Untuk memitigasi serangan, Akamai bersama mitra akan terus menginformasikan perkembangan terbaru landskap serangan siber dan langkah untuk menghadapinya.
Kinerja
Mengenai performa bisnis Akamai, Mani menyatakan perusahaan sedang mengalami pertumbuhan positif di wilayah Asia Pasifik, termasuk Indonesia, sepanjang 9 bulan pertama 2025.
Pertumbuhan positif itu akan terus dipertahankan melalui solusi keamanan baru, dan juga memperkuat ekosistem mereka di Asia Pasifik.
“Kami selalu berupaya mencapai pertumbuhan pendapatan dua digit.
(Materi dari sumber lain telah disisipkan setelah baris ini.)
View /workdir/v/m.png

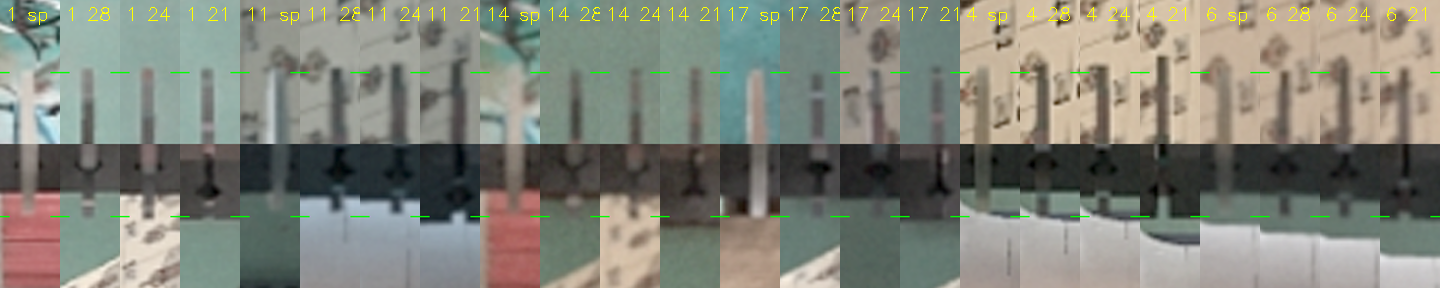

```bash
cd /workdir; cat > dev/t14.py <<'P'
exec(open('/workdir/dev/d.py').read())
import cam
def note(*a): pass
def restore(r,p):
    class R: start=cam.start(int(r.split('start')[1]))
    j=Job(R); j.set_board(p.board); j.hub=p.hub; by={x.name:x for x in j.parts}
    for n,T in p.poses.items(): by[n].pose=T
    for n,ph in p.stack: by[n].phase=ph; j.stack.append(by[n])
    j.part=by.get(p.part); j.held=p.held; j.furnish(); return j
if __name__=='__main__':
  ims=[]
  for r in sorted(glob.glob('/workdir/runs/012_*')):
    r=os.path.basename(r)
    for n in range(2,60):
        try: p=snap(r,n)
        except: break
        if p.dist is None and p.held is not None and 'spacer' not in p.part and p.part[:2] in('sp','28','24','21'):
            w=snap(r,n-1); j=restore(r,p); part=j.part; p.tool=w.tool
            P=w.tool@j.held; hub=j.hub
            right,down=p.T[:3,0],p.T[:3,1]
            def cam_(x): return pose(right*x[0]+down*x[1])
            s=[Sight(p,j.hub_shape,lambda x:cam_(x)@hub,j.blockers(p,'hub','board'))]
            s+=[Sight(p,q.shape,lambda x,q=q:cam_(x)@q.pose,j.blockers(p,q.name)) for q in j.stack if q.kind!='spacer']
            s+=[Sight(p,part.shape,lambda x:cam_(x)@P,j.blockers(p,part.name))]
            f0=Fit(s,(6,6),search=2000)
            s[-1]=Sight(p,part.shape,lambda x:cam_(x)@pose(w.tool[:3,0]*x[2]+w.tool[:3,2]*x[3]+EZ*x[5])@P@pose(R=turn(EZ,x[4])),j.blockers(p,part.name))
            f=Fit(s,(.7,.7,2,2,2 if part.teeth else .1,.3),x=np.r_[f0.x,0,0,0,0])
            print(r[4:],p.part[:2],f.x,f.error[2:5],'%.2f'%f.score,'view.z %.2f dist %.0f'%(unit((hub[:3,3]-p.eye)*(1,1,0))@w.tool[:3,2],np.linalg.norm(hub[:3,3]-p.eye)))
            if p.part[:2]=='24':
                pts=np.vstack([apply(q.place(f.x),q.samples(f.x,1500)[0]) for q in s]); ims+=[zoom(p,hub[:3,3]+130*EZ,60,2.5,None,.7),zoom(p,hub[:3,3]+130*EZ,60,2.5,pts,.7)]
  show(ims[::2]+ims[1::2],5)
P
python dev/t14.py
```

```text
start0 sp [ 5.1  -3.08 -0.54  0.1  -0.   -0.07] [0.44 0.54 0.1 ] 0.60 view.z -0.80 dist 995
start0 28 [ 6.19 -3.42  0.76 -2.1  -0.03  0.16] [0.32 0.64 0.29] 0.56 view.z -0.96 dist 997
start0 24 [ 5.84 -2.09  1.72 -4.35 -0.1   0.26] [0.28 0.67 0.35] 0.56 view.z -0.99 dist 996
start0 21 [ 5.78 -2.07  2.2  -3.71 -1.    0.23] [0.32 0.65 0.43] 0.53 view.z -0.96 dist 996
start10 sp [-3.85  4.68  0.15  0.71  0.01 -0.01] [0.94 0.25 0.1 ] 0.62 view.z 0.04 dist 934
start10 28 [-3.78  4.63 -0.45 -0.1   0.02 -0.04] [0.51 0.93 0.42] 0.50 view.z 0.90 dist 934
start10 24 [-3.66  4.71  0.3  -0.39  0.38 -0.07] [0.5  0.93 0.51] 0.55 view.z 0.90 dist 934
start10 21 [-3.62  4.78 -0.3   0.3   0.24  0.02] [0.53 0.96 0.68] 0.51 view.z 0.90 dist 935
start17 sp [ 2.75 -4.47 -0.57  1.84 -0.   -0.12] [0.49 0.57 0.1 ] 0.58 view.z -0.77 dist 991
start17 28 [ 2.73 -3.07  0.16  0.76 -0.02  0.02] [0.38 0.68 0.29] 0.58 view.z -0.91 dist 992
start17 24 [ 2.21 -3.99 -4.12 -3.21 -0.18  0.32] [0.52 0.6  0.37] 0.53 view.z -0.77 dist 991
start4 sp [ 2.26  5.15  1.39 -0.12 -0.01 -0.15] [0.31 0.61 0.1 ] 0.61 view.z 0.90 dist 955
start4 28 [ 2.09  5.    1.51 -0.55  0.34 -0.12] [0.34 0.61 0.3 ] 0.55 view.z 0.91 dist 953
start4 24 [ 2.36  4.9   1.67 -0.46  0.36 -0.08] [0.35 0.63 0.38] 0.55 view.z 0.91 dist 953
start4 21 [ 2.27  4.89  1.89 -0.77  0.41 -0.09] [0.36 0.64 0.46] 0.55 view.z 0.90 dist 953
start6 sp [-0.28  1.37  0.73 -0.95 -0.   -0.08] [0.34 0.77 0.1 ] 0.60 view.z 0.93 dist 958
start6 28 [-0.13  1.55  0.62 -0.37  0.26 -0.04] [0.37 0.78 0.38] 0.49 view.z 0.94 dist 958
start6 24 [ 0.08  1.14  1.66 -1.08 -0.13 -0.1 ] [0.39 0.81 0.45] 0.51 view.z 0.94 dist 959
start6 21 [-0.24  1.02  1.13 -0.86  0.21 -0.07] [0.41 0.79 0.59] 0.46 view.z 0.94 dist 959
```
APJ (Asia Pacific & Japan) merupakan salah satu wilayah dengan pertumbuhan tercepat kami saat ini,” kata Mani.
Mengenai tantangan di pasar Asia-Pasifik, termasuk Indonesia, kata Mani, banyak negara di Asia Pasifik yang kini mulai menjalankan rencana untuk menyediakan lebih banyak layanan bagi warganya. Namun, belum banyak yang sadar akan ancaman yang mengintai.
Kata Mani sangat sedikit organisasi di Asia Pasifik yang memprioritaskan keamanan di tengah transformasi besar-besaran. Hal ini dilihat oleh peretas sebagai sasaran empuk.
“Hal lain yang bisa anda saksikan adalah para peretas juga memperhatikan hal ini dan mulai menyasar organisasi-organisasi yang memiliki sistem keamanan lemah,” kata Mani.
3 Sektor Terlemah
Mengenai sektor yang paling diincar oleh peretas, menurut Mani, ada tiga sektor yaitu, sektor layanan keuangan, pemerintahan, dan kesehatan.
Sektor layanan keuangan menjadi yang paling berisiko karena melibatkan aset finansial besar, seperti bank, fintech, dan brokerage.
“Para pelaku kejahatan akan selalu mengikuti ke mana uang berada. Jadi, kapan pun ada bank atau lembaga keuangan di mana terdapat uang yang bisa disusupi, di situlah para penyerang biasanya muncul,” kata Mani.
Sektor pemerintahan juga tak kalah rentan, terutama karena menyediakan layanan publik esensial yang semakin bergantung pada platform digital. Sementara itu, sektor kesehatan menjadi sasaran karena data medis yang bernilai tinggi di pasar gelap—bisa dijual hingga US$250 per rekam medis.
Mani menyebut kombinasi ketiga sektor ini sebagai yang paling rentan secara global, dan di Indonesia, hal ini diperburuk oleh lemahnya profil keamanan di rumah sakit serta platform kesehatan digital.